An effort to predict the probable position of the allosteric site was conducted using the results of the docking analysis of the whole enzyme.

Figure 1. Active site of DPP4 (a) and probable sites of binding of uncompetitive (sites a1, b) and non-competitive (site a2) inhibitors, according to docking analysis using the DPP4 structure 2OAG [37].

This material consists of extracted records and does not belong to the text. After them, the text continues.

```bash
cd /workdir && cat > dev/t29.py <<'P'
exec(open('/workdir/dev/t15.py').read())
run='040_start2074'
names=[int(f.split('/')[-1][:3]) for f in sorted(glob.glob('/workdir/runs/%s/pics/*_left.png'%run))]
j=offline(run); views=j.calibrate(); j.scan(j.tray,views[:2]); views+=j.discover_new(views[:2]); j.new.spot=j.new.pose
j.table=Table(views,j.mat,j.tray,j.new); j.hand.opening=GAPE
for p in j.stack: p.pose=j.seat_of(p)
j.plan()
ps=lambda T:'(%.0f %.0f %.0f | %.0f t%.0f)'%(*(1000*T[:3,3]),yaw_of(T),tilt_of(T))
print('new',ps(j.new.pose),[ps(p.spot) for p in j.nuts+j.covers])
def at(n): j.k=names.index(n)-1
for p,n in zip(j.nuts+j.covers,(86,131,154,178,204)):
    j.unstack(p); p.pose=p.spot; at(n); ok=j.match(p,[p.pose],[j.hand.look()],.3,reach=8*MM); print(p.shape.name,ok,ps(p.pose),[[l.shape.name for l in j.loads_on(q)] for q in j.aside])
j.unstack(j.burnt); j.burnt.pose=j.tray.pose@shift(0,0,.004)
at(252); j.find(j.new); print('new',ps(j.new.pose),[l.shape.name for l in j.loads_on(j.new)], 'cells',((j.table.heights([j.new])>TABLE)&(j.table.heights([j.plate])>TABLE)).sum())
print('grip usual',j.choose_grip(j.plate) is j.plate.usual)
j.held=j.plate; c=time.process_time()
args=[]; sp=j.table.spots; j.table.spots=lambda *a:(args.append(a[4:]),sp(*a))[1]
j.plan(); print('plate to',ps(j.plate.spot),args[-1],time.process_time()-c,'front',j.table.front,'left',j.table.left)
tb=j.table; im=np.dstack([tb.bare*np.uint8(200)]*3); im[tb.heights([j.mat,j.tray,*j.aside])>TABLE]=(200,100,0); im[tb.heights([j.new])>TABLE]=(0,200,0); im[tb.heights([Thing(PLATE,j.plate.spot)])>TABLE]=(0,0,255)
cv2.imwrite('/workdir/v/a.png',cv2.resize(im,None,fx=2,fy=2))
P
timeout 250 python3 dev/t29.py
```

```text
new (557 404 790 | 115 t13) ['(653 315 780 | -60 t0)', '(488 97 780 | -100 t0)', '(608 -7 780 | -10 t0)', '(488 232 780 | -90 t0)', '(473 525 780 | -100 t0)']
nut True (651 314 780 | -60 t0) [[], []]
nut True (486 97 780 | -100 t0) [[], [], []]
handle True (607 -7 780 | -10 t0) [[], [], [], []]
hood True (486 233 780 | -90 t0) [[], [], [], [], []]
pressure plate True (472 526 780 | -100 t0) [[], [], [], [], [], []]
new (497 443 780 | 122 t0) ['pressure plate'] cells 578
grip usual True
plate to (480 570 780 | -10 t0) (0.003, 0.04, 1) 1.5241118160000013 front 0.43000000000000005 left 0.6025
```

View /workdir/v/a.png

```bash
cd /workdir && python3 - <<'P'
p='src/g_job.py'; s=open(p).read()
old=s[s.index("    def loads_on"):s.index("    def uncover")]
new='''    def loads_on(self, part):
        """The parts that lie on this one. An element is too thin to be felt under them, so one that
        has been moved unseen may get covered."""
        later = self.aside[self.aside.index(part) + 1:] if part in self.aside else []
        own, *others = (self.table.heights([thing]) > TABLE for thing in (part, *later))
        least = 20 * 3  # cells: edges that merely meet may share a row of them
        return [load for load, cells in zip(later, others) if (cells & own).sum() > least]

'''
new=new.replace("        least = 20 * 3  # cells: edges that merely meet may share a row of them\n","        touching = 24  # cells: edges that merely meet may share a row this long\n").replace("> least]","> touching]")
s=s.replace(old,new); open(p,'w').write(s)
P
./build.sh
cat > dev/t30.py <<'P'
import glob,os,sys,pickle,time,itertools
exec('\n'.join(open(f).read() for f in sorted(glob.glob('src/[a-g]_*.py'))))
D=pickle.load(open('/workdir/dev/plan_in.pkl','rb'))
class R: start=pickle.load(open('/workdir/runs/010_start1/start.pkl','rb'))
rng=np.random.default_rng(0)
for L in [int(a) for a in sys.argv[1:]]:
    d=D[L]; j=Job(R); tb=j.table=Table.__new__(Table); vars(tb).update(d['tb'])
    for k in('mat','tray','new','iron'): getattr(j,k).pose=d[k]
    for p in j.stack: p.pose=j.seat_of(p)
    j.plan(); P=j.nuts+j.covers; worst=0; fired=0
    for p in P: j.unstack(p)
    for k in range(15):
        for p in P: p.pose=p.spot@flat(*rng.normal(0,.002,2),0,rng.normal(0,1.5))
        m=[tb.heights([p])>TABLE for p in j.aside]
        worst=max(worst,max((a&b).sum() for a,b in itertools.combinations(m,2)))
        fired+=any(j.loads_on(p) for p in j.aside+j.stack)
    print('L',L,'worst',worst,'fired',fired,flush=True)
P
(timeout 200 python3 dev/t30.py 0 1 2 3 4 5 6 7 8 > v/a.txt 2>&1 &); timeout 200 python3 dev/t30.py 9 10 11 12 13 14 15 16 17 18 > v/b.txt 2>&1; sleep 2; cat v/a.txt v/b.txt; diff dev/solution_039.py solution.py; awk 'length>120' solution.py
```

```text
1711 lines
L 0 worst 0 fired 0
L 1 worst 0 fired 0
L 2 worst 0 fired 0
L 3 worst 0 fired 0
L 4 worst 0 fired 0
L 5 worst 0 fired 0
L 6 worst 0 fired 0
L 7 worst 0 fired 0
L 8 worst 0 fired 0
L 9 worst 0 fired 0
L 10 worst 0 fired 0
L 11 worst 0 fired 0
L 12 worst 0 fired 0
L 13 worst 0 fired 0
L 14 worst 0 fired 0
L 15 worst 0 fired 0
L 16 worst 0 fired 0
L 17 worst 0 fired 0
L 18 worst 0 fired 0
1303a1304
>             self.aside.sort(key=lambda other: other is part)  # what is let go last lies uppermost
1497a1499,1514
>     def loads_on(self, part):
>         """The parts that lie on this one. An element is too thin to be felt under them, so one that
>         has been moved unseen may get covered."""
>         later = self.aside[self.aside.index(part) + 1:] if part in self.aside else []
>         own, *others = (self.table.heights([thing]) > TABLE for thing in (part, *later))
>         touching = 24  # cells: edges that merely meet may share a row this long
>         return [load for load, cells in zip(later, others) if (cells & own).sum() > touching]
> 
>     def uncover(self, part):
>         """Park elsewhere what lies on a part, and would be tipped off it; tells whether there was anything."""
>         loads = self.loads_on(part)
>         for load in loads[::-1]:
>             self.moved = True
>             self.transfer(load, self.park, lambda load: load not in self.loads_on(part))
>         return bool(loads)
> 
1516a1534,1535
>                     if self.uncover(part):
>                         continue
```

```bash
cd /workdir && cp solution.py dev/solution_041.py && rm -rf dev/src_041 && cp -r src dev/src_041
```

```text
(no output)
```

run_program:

Although crystallographic studies are needed to reveal these sites, an effort using Docking analysis was performed, indicating one probable site (a2) for non-competitive inhibitor at the wider area of the active center and two probable site of binding for uncompetitive inhibitors, one at the wider area of the active site cavity (a1) and one at the area of propeller loop (b) [37]. However, binding at this site is restricted. DPP4 forms a dimer with the propeller loop taking part in dimer formation. DPP4 dimers are not in equilibrium with monomers and dimerization is necessary for catalytic activity [47][48]. Interestingly, during catalysis, the propeller loop moves several times between a “closed” and an “open” pose, and this movement is considered as essential for the catalytic procedure. Preventing propeller loop movement in V486M mutation leads to the inactivation of the enzyme [48]. It is not known if the conformations adapted during the movement of the loop enable the binding of the inhibitors [37].